Парусина была худая, со многими дырками, солнце, просочившись сквозь них, сыпалось на рано полысевшую голову Киселя множественными «зайчиками», отчего он пятнистой лысиной частично напоминал леопарда. Имея уйму свободного времени, Кисель разложил перед собою две трофейных тетради и из одной в другую, кусая ногти левой руки, переписывал печатными буквами роман в стихах «Евгений Онегин» неизвестного автора, который себя так представил читателю:
Нет, я не Пушкин, я другой,
Еще неведомый избранник,
По штатной должности механик,
Но с поэтической душой.
Хотя моих произведений
Еще не выдал в свет Огиз,
Хоть не талант я и не гений,
Но все ж готовлю вам сюрприз.
Это было только вступление к роману, а сам роман начинался с неожиданного события:
Мой дядя самых честных правил,
Когда не в шутку занемог,
Кухарке Дуне так заправил,
Что повар вытащить не мог…
Увидев в руках Чонкина пятилитровый алюминиевый чайник, Кисель не стал гадать, зачем этот чайник, и не подумал, что Чонкин явился к нему за чаем. Он даже и спрашивать не стал, чего и зачем, а потянулся вниз, вынул из-под стола короткий резиновый шланг, махнул рукой:
— Там, из второй бочки насасывай.
— Ладно, насосу, — сказал Чонкин, — но у меня к тебе, слышь, дело есть преочень важнецкое.

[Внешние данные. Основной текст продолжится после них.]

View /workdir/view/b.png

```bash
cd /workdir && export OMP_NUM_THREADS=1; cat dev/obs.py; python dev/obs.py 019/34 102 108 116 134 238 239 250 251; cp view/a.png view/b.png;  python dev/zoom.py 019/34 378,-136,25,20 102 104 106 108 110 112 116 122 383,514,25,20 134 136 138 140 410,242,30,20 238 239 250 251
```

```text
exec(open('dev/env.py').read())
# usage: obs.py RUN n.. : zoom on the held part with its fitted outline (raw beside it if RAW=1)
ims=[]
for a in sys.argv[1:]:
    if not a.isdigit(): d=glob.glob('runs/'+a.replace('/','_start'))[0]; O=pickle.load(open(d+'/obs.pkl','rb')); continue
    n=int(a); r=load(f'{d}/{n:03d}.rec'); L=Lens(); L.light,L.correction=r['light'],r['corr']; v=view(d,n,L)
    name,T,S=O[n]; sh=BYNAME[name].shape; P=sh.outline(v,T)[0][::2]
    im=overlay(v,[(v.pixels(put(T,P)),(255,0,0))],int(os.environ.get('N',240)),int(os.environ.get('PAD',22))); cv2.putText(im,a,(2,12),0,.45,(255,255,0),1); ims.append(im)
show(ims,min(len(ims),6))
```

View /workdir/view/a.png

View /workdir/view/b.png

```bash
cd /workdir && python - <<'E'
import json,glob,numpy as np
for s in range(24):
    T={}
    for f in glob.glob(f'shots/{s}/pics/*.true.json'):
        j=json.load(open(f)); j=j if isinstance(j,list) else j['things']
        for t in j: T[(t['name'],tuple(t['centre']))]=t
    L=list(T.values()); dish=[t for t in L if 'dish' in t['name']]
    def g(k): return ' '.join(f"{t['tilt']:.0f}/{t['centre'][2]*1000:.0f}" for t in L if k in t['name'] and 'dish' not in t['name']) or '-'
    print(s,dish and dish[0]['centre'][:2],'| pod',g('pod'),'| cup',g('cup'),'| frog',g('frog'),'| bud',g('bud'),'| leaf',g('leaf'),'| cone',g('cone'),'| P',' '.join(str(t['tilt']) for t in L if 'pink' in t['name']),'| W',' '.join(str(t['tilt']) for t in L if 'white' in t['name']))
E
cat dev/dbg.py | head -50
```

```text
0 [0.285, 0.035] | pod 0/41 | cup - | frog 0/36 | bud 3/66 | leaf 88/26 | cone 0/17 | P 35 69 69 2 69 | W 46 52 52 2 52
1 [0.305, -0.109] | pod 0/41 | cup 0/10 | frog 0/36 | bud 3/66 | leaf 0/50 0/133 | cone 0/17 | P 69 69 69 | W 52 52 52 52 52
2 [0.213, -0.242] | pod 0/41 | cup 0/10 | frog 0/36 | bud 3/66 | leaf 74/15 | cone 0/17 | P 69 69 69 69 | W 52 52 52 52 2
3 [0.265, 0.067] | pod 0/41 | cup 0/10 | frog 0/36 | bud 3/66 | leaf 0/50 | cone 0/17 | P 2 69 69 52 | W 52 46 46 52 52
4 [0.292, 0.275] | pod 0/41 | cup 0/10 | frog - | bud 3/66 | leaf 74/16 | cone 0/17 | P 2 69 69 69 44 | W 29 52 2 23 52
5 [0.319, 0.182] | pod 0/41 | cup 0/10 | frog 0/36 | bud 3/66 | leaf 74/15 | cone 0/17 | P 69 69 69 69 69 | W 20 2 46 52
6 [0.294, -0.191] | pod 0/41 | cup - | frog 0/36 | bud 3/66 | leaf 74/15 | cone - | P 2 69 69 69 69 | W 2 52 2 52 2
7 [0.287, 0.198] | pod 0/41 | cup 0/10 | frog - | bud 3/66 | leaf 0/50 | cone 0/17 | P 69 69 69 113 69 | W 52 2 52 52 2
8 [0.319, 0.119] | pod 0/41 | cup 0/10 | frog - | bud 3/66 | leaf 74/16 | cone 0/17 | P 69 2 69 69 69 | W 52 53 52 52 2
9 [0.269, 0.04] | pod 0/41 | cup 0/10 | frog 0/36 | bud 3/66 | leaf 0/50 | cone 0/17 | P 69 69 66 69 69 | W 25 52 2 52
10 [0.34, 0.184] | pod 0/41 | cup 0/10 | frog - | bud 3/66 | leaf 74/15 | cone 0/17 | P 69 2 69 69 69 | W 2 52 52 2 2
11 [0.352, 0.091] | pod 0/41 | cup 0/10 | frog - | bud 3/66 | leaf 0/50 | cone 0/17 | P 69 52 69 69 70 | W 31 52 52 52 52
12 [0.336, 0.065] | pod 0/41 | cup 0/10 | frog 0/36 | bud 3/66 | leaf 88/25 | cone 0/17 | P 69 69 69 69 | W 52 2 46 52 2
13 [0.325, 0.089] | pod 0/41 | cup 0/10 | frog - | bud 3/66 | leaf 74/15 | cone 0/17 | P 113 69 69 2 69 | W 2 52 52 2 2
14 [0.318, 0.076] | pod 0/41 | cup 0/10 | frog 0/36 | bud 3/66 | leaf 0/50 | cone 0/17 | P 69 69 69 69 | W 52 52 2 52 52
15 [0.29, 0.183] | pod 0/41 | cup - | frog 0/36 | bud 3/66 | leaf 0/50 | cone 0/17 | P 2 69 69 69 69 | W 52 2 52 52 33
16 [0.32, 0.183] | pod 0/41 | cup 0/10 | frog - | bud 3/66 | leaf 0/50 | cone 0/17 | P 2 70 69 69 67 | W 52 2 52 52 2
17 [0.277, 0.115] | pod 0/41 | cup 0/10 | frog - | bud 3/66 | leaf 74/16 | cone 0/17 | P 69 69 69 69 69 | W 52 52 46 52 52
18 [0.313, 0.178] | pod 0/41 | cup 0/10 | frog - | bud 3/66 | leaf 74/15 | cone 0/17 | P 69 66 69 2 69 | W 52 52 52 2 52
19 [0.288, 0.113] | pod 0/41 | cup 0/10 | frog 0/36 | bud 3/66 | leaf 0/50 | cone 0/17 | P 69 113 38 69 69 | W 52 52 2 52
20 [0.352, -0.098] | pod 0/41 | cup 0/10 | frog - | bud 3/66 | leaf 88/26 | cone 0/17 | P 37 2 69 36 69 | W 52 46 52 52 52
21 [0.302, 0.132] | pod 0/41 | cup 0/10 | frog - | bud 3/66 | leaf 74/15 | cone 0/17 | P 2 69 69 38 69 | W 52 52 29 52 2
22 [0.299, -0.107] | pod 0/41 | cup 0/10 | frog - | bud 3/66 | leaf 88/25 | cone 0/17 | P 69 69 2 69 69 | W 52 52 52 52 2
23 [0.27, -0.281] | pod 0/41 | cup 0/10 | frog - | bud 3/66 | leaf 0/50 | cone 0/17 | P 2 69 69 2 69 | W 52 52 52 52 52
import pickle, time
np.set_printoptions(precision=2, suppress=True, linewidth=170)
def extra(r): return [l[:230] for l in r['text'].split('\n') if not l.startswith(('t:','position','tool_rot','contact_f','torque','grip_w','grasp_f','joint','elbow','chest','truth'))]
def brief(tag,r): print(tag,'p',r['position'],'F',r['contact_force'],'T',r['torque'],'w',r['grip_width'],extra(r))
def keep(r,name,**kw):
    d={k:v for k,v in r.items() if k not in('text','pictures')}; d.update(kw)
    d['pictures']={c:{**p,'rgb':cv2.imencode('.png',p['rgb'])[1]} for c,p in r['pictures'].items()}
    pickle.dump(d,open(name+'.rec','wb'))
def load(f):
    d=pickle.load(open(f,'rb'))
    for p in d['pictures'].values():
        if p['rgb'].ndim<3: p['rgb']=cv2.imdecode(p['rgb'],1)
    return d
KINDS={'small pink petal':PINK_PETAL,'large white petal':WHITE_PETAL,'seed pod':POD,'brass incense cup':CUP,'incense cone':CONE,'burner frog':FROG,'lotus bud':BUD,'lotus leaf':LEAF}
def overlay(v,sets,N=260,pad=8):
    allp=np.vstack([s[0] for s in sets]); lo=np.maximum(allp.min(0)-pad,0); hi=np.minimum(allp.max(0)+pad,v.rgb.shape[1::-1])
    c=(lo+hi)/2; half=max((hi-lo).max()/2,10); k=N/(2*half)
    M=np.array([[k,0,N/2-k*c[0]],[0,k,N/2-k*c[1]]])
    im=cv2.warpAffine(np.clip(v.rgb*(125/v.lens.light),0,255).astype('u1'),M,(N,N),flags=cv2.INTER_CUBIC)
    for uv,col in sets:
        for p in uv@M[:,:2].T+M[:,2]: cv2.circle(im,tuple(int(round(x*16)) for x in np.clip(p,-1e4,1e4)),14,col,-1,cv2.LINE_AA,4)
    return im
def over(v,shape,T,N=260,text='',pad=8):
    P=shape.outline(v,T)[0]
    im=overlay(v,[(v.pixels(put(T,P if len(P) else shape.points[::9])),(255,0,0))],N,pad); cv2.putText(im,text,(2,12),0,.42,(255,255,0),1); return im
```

— Ну, говори, — разрешил Кисель.
— У меня, вишь, до войны баба была.
— До войны только? А во время войны не было?
— Да не в том, — отмахнулся Чонкин. — А в том, что с офицером живет. Я, слышь, тута, а она тама с летчиком, и надо ей, слышь, письмишко накарябать, ну, что нехорошо, что как это мужик у тебя вроде как это, а ты так вот, а?
— Ну так в чем же дело? И напиши. Напиши, — решительно повторил Кисель. — Напиши: ах ты, сука позорная, я здесь кровь за родину и за Сталина проливаю, а ты, блядина, потерявши остатки стыда, с летчиками в пуху кувыркаешься, мертвые петли делаешь, в штопор вошла, бесстыдница, и выйти никак не можешь!
— Во! — обрадовался Чонкин. — Так и надо, как ты говоришь, только немного помягче. Она в пуху-то не кувыркается, потому что знакомство ведет заочное.
— Ну, тогда другое дело, тогда напиши помягче.
— Так в том-то и оно, что я… ну не мастак я. Я-то вообще буквы почти что все знаю, а так чтоб письмо написать складно, это нет. Ты мне напиши, а я тебе вот чо дам.